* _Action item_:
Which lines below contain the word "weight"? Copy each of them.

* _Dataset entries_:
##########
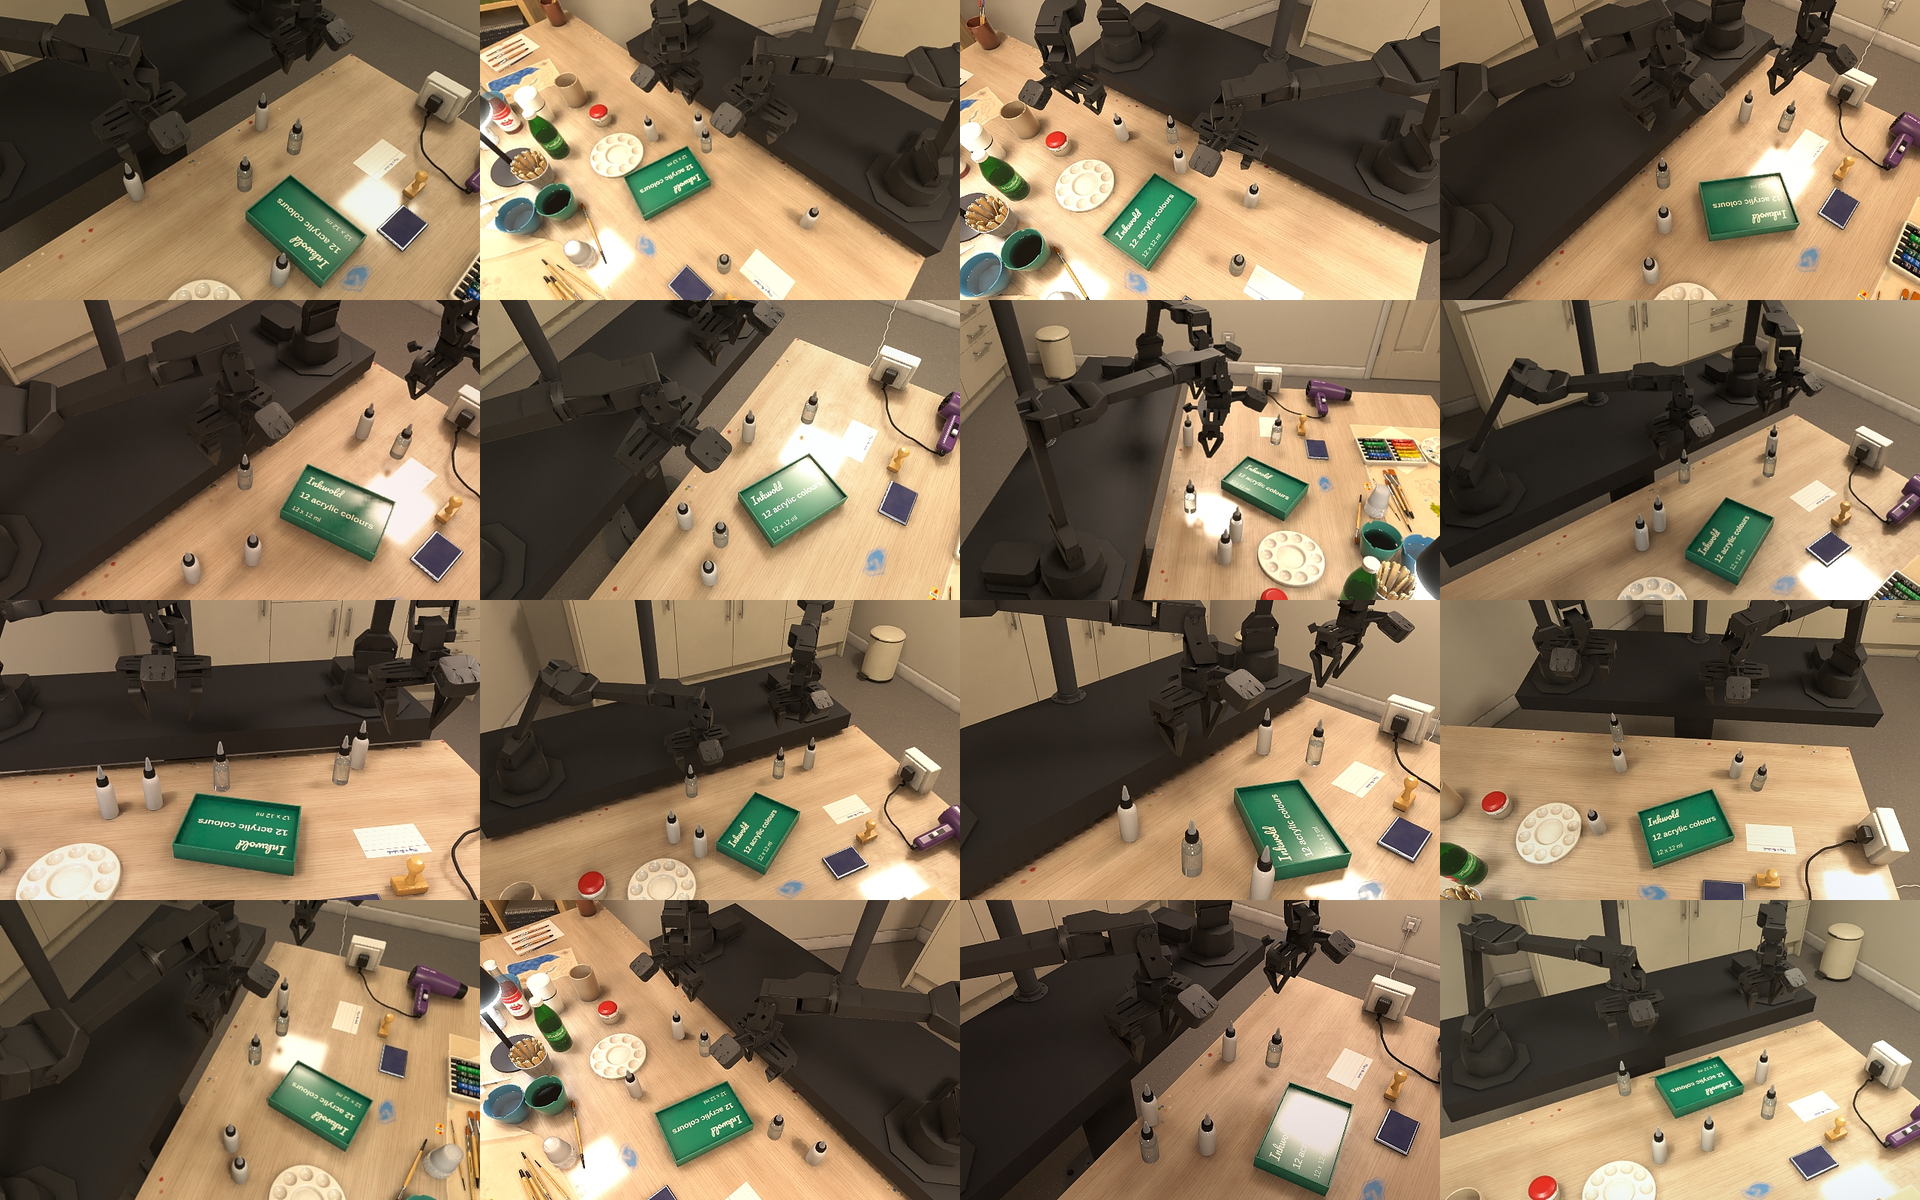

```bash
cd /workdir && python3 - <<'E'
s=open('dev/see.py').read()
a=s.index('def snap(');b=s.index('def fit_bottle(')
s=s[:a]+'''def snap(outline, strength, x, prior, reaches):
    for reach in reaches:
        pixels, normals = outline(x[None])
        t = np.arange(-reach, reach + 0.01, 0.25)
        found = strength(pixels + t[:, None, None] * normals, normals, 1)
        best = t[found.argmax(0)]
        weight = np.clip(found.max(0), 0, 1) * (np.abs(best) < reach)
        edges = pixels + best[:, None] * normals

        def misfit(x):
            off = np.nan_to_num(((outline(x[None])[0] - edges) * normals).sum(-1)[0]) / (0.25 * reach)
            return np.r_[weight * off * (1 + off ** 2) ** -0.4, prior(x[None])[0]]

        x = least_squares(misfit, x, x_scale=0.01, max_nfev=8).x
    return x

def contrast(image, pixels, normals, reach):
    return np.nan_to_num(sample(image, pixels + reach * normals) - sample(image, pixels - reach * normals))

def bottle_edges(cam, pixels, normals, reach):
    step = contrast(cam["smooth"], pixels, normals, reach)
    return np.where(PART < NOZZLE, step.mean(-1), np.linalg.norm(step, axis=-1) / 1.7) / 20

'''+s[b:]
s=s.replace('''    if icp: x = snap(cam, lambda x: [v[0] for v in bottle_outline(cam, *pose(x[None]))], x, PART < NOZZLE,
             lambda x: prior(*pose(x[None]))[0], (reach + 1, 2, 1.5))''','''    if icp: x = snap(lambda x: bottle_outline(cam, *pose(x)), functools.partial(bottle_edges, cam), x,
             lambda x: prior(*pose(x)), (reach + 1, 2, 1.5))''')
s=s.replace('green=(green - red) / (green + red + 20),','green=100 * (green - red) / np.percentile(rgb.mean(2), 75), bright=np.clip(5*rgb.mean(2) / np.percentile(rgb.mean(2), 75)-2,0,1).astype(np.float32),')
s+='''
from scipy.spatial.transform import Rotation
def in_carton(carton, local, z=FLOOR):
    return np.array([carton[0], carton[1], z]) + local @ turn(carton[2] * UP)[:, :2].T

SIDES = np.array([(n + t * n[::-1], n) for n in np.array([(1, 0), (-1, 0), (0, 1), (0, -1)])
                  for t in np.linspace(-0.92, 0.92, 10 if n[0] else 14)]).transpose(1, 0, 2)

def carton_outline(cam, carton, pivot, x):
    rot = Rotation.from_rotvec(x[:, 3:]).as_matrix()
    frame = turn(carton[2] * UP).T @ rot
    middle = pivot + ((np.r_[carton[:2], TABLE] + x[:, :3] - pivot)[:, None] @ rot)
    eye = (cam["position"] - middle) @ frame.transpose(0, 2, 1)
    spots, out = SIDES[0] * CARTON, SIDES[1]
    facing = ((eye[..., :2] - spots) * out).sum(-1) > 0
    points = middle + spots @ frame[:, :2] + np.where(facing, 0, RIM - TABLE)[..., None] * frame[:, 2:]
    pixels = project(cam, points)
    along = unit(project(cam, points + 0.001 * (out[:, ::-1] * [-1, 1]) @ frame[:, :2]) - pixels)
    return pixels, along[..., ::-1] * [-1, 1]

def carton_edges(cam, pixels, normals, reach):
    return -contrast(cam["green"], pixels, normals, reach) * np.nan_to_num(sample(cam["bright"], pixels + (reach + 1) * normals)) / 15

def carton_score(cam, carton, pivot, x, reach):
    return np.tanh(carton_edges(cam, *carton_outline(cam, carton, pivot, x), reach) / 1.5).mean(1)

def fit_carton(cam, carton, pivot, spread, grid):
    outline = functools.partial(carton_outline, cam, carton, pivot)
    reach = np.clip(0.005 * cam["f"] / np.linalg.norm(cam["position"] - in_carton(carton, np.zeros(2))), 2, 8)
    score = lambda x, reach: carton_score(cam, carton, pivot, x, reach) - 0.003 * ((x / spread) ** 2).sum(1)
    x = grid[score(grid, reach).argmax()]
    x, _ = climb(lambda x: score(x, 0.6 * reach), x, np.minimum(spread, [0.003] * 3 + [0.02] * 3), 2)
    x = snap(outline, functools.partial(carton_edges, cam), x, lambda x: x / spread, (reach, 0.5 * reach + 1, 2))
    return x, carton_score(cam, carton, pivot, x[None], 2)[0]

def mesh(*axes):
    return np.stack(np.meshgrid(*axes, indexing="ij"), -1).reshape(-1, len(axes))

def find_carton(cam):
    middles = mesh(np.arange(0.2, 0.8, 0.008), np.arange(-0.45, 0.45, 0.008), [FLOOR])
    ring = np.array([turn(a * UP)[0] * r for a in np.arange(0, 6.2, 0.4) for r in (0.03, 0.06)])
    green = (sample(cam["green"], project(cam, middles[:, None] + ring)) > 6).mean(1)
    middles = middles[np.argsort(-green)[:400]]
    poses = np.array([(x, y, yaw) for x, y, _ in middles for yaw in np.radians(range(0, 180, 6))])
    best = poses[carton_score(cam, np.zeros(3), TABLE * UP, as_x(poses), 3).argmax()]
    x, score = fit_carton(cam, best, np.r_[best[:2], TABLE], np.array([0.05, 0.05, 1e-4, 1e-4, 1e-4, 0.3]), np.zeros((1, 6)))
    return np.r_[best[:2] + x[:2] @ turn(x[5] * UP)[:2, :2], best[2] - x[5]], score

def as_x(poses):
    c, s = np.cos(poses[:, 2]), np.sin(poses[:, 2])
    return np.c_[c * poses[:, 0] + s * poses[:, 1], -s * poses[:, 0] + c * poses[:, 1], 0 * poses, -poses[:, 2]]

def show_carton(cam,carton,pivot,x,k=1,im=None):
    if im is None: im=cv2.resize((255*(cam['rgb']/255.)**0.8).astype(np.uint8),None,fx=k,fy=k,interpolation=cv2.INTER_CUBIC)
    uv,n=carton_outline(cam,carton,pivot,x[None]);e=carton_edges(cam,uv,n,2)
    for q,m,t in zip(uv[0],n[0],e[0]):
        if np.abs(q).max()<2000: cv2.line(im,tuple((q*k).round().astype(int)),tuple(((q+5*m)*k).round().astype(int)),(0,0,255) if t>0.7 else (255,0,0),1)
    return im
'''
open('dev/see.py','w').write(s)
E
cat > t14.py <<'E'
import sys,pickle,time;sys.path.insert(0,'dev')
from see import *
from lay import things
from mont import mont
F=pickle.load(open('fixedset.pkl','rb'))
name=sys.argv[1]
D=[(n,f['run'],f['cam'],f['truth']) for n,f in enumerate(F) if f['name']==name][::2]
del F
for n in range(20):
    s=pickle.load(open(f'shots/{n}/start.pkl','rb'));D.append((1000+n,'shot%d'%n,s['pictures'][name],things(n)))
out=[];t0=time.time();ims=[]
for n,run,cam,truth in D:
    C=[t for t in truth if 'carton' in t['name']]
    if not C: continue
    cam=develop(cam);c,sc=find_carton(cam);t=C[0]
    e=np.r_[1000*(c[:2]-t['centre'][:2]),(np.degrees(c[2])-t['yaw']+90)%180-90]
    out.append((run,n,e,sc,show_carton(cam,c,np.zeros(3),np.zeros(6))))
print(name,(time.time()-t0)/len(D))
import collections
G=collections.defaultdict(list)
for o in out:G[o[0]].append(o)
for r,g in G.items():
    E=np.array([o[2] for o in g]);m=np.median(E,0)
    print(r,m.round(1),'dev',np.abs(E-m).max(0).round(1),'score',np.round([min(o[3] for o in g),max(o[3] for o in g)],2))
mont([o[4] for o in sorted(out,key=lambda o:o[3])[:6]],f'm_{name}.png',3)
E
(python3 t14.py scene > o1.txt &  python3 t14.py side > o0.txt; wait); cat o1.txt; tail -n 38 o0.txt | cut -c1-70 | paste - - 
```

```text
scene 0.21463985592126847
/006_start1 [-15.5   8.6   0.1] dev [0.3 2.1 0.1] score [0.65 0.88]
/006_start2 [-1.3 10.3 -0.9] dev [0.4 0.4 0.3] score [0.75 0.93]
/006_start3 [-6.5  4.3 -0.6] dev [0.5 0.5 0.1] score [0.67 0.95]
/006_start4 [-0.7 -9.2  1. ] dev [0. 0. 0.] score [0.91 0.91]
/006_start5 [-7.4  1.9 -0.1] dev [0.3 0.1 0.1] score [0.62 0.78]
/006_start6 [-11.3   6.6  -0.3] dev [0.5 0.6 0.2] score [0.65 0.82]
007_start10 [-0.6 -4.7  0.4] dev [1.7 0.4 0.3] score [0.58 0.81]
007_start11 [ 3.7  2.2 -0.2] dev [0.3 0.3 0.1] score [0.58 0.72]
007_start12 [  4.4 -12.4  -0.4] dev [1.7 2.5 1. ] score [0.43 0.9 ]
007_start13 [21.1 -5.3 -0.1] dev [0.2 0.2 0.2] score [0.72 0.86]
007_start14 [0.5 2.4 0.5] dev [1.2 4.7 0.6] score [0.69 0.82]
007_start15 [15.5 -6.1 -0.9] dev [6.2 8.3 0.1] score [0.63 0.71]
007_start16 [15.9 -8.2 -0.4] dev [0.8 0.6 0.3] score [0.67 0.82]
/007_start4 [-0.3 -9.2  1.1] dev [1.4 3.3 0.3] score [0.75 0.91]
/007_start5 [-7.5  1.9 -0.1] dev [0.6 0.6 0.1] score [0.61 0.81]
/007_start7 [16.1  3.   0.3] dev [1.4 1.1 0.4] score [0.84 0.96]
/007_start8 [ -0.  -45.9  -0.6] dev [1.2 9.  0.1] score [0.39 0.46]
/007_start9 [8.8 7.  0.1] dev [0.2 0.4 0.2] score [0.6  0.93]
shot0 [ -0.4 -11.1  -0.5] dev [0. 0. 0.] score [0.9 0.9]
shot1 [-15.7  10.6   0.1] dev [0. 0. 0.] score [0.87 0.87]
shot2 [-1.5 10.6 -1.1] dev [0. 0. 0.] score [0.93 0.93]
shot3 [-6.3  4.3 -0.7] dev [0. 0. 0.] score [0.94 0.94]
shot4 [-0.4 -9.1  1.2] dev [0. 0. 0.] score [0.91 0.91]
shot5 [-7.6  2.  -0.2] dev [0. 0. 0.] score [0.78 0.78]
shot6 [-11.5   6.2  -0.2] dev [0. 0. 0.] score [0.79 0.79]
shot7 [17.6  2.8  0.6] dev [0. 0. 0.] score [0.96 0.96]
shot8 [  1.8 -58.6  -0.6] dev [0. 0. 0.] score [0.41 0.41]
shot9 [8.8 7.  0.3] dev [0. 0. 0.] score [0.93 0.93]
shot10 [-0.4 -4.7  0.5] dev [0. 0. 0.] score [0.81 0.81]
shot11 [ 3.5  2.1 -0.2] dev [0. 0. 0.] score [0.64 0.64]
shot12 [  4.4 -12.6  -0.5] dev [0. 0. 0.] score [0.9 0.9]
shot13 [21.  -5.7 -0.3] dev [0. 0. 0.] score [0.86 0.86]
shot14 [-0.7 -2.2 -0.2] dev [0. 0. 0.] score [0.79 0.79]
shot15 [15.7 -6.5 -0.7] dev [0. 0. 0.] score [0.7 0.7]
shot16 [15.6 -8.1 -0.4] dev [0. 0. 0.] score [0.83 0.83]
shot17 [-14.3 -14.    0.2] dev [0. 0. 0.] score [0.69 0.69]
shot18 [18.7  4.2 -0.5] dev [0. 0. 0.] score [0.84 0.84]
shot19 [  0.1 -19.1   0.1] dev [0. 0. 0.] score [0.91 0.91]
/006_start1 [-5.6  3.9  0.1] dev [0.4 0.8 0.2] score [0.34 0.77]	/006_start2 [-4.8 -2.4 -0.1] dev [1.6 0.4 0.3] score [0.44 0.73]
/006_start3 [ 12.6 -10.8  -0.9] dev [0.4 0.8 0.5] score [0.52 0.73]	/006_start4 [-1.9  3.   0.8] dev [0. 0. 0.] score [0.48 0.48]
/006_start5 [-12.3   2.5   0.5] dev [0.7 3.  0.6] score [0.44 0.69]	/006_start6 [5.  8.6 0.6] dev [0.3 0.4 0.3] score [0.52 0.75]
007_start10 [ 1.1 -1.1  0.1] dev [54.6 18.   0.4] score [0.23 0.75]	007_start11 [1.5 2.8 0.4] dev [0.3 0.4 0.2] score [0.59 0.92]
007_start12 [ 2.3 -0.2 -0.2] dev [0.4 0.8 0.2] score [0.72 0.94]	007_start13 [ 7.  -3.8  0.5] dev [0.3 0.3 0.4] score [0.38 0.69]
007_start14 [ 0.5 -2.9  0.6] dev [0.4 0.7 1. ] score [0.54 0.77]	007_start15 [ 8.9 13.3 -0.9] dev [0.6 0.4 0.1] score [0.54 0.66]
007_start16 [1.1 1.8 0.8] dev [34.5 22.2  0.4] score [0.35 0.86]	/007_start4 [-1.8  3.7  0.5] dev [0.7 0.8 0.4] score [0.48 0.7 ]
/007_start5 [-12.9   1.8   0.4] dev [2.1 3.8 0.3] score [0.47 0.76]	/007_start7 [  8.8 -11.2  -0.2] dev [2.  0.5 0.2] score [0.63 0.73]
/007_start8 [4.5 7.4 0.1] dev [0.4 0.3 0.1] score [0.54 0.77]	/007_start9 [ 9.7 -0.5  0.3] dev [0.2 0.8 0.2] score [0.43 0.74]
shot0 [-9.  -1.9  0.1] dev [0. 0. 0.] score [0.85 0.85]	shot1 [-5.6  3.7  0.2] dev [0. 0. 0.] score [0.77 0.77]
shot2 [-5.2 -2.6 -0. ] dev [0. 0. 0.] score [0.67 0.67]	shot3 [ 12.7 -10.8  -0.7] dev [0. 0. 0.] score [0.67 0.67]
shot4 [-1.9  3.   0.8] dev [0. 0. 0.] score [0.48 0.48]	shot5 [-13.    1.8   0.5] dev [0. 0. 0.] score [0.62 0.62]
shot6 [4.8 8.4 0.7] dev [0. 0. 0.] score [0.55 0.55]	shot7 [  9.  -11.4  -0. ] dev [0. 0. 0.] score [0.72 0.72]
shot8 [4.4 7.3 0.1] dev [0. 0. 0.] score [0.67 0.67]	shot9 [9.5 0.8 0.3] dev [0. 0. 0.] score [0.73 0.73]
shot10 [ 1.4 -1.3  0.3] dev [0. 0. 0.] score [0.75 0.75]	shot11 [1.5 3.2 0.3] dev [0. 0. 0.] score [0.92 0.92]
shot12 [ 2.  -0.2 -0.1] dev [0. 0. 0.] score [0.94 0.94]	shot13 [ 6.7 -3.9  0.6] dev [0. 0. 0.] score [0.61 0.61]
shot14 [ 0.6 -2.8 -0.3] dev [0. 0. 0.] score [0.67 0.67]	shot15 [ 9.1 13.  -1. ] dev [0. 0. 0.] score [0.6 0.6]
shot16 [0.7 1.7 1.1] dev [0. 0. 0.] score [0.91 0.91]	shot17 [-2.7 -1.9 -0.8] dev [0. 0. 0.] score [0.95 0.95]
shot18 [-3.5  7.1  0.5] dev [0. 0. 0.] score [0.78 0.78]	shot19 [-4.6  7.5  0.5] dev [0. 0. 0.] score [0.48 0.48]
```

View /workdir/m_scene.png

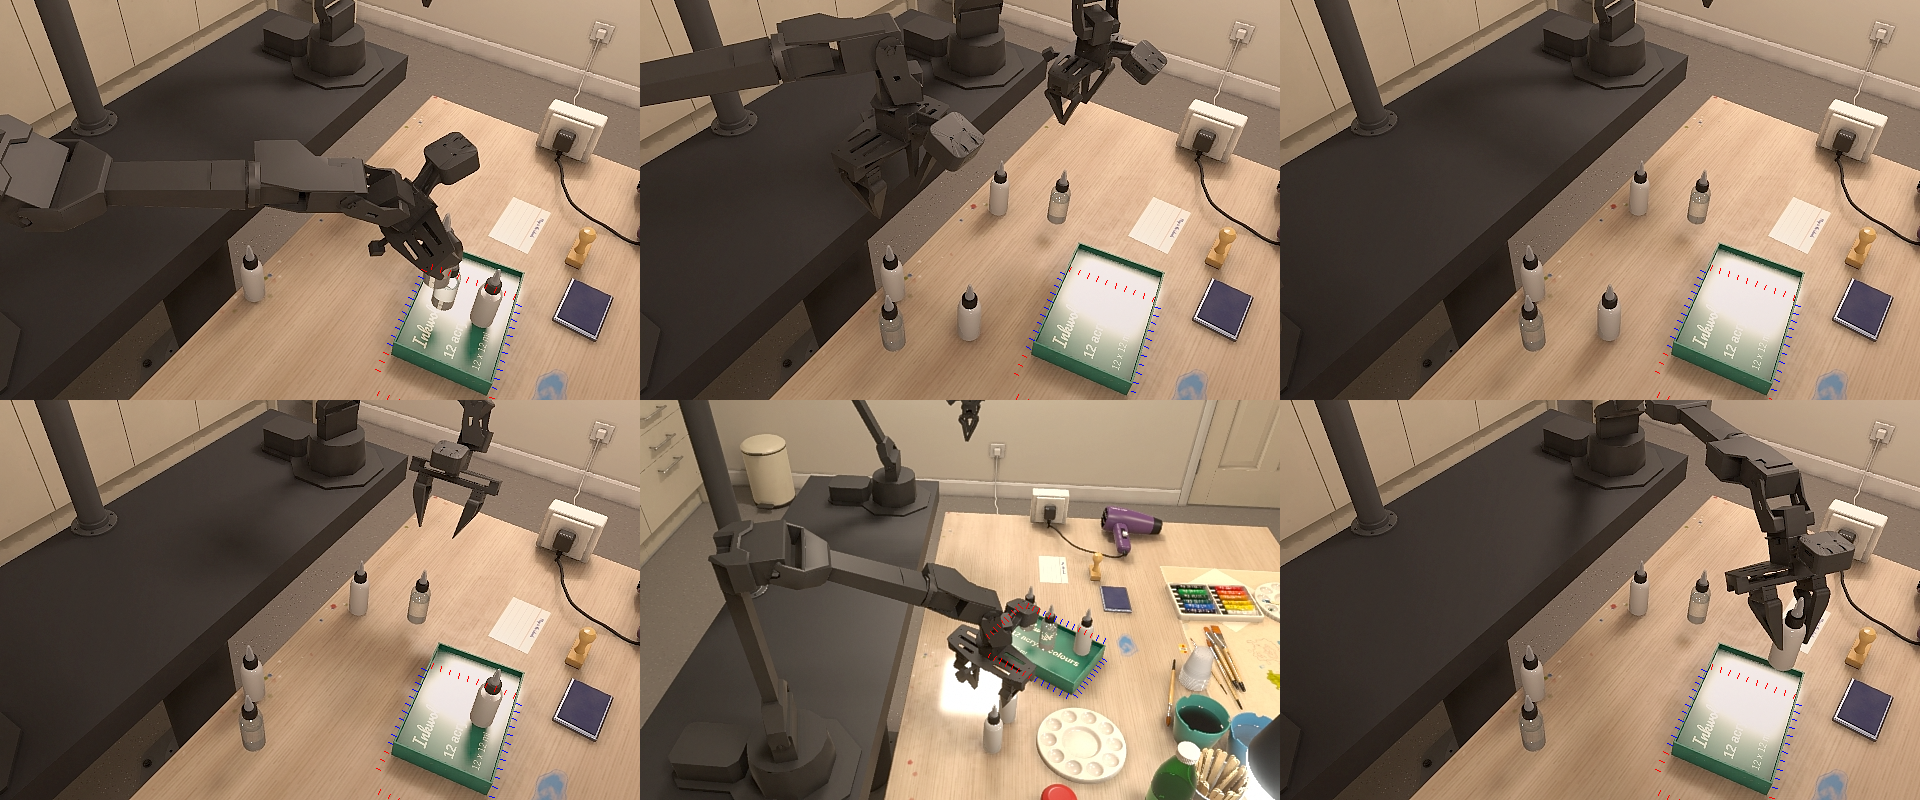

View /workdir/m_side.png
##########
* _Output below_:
        weight = np.clip(found.max(0), 0, 1) * (np.abs(best) < reach)
            return np.r_[weight * off * (1 + off ** 2) ** -0.4, prior(x[None])[0]]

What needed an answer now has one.